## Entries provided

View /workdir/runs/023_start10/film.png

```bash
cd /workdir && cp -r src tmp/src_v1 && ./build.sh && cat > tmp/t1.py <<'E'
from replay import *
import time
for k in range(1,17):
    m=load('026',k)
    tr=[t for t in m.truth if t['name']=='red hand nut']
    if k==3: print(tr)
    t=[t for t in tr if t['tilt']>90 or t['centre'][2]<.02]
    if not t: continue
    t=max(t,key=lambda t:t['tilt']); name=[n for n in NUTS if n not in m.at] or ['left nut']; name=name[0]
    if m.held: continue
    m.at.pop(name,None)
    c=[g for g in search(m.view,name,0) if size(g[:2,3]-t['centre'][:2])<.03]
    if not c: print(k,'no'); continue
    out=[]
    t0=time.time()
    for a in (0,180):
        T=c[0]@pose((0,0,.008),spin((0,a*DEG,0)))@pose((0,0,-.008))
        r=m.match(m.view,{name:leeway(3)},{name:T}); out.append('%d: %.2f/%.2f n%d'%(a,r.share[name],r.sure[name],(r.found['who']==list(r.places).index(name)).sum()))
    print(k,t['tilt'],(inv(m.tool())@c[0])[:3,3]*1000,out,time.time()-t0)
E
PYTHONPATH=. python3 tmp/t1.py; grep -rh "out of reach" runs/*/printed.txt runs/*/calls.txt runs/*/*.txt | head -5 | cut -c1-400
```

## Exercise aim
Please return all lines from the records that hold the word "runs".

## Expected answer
View /workdir/runs/023_start10/film.png
PYTHONPATH=. python3 tmp/t1.py; grep -rh "out of reach" runs/*/printed.txt runs/*/calls.txt runs/*/*.txt | head -5 | cut -c1-400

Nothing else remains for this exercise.